“搶親憑你一人,就想搶親”眾鬼怒吼著,尖銳的、低沉的、嘶吼的、沙啞的,不同的聲音說著同樣的話,重疊在一起猶如雷鳴。
已做廢墟的長街上炸起無數道咒法光芒,從各個方向向裴眠雪襲去。
裴眠雪輕輕抬起眼。
下一刻,他出劍,劍起之處和劍落之處相交重疊,而劍光不滅,掠成一道滿月。
剎那之間風涌成浪,除卻這一輪圓月,其余光華盡數熄滅。
近處的鬼魂在哀嚎聲中散成灰煙。

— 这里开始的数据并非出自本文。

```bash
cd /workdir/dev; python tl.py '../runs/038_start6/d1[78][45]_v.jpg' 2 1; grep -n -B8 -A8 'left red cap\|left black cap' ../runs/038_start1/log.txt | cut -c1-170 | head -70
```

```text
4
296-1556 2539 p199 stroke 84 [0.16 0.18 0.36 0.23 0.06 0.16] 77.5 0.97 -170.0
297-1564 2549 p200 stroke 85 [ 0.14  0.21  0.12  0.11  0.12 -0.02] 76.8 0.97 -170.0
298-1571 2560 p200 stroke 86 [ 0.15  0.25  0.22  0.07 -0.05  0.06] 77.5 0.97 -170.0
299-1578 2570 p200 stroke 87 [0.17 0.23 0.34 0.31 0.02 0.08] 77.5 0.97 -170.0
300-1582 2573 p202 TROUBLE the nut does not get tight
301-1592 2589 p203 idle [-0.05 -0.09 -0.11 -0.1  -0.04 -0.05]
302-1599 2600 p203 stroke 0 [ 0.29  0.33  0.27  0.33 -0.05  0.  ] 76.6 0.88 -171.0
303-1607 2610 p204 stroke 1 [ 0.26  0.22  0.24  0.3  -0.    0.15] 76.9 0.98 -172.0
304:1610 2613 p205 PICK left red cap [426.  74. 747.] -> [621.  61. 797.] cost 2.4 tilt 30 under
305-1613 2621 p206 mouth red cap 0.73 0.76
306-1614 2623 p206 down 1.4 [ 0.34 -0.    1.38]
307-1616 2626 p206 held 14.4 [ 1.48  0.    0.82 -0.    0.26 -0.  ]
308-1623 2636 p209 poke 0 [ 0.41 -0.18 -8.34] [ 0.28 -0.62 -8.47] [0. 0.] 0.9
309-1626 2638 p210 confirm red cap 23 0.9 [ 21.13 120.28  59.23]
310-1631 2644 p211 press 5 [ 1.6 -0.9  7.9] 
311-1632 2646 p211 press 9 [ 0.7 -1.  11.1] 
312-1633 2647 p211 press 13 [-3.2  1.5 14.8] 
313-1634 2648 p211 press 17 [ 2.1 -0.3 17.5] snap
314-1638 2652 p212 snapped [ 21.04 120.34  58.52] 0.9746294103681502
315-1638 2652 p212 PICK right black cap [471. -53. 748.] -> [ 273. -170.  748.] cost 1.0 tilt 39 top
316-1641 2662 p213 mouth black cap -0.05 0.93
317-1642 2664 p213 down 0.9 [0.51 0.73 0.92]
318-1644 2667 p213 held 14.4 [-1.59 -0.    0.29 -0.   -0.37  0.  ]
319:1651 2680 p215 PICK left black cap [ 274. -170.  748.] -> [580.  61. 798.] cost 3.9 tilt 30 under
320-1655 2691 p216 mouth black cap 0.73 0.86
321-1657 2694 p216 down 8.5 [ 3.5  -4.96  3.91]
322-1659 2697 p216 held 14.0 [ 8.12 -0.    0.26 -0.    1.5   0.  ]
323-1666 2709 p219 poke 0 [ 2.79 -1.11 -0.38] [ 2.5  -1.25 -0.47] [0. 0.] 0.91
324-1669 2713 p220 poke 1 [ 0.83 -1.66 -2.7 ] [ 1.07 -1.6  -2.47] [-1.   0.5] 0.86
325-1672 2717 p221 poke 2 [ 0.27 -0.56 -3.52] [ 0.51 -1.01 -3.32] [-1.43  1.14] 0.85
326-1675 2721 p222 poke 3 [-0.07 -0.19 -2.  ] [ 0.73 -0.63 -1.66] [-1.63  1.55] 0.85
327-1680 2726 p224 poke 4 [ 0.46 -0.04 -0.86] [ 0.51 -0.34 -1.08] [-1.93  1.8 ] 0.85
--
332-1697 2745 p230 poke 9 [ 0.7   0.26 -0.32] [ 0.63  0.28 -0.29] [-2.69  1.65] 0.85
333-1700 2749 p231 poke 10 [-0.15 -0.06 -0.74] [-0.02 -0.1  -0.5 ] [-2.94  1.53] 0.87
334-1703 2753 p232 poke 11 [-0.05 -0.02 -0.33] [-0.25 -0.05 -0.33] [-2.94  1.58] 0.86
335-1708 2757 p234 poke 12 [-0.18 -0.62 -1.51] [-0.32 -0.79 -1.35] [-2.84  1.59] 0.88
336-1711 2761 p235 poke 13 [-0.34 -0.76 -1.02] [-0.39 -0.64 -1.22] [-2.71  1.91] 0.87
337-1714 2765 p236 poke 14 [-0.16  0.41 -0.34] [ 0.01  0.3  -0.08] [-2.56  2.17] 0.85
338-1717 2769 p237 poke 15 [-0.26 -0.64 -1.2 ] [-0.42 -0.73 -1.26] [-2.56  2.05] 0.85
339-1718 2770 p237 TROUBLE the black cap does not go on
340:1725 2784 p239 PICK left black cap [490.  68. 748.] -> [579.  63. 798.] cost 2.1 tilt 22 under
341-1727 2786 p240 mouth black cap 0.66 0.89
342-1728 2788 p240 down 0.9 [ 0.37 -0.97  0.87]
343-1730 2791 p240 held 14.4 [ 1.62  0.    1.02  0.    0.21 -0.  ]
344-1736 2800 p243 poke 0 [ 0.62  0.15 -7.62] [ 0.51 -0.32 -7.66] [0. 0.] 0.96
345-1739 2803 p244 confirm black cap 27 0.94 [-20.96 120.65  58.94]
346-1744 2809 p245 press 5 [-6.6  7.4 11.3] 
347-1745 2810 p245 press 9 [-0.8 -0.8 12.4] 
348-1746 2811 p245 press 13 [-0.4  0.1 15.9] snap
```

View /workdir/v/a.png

裴眠雪眼底波瀾不驚,轉身望定徒羨魚,對她道“過來。”
“好哦。”徒羨魚應下,松開手里的大紅緞帶,向著他走了一步又停下,回頭對師無涯說“師公子,多謝你送我到這里。”
師無涯瞥了裴眠雪一眼即收回目光,低聲問徒羨魚“他來了,你會繼續留在魔淵”
“看我師兄如何安排吧。”徒羨魚道。
“意思是他若留下,你也留下”
“如果可以,我會把他帶回寒山派。”
“王二丫。”裴眠雪催促了一聲。
“我先過去了,這一次多謝師公子,再會。”徒羨魚朝裴眠雪那一眼,回頭向師無涯執了一禮,一路小跑過去。
這鎮上的鬼被打散了一些,但大部分都還在,或飄在空中或停在遠處,用仇恨的目光注視著裴眠雪。
徒羨魚撈了把弓出來,四下環顧,問裴眠雪“我們就這樣直接殺出去”
“不然呢”裴眠雪反問。
她話帶猶豫“鬼的數量太多了。”
卻聞裴眠雪輕笑了聲“小師妹,咱們這是在做好人好事。”
這聲笑偏冷,話音還沒完全落下,歲熄劍往前橫掃,又一次引得鬼魂們哀嚎連天。
出路就這樣被打開,徒羨魚握著弓跟在裴眠雪身后,起初打起了十二分的警惕,漸漸的發現自己根本沒有出手機會,這人一只鬼都不放過,將他們全都送去了往生的三途川。
過了這個鬼鎮就是魔淵邊緣,再走十來步,便出魔淵。徒羨魚看了眼表,眼下的時辰不過寅正。
魔淵外的天空也是灰蒙蒙的,明明沒有云,但一眼望去渾濁不清。這是一片草木稀疏的荒野,石頭和沙是最忠實的住客,故而在這樣的地方,出現一棟帶馬廄的二層高小樓就顯得奇怪了。
“那是干什么的”徒羨魚指了一下小樓,輕聲問裴眠雪。
而裴眠雪正帶她往那處走,聞言答了兩個字“客棧。”
“客棧”徒羨魚吃驚不已,“這種地方竟有客棧什么人敢在這里開客棧”
裴眠雪似乎情緒不高,搭理她的時候語調格外平淡“敢在魔淵外面開客棧的,當然也是魔。”
“你開玩笑的吧”徒羨魚腳步慢下來,但裴眠雪仍往那處走,她不得不跟上。她繞到裴眠雪身前瞅了瞅他的神色,小聲嘟囔“肯定是開玩笑的。”
客棧距離魔淵不過百來步,稍過一陣便走到,它除了門口未上牌匾外,和尋常客棧無甚區別。
一樓大堂里點著燭火,共有六張桌子,靠門的那張上坐著個人,白衣白發,眼前蒙一條白綢緞,縱使看不見眼睛,但面容也足夠俊朗。
“客棧老板。”裴眠雪為徒羨魚簡單介紹。
老板聽見這話唇角向上翹起,覆掌劃過桌案,擺出一把琴。他笑著對徒羨魚道“姑娘,相逢即是緣,可否有幸為你彈奏一曲”
徒羨魚不著痕跡地打量他,確認過這人身上沒有魔氣,但也不太放心。要知曉上一次裴眠雪帶她住客棧,住的是他和白逢君精心挑選的一家黑店。
她沒回答,客棧老板笑意不減,道“就彈桃花扇,如何”
錚
客棧老板自顧自彈起來,指下撥出的第一個長音甚是悅耳,緊接著急轉而下,聲音變得尖銳,比先前那座鬼鎮里的鬼嚎得還難聽。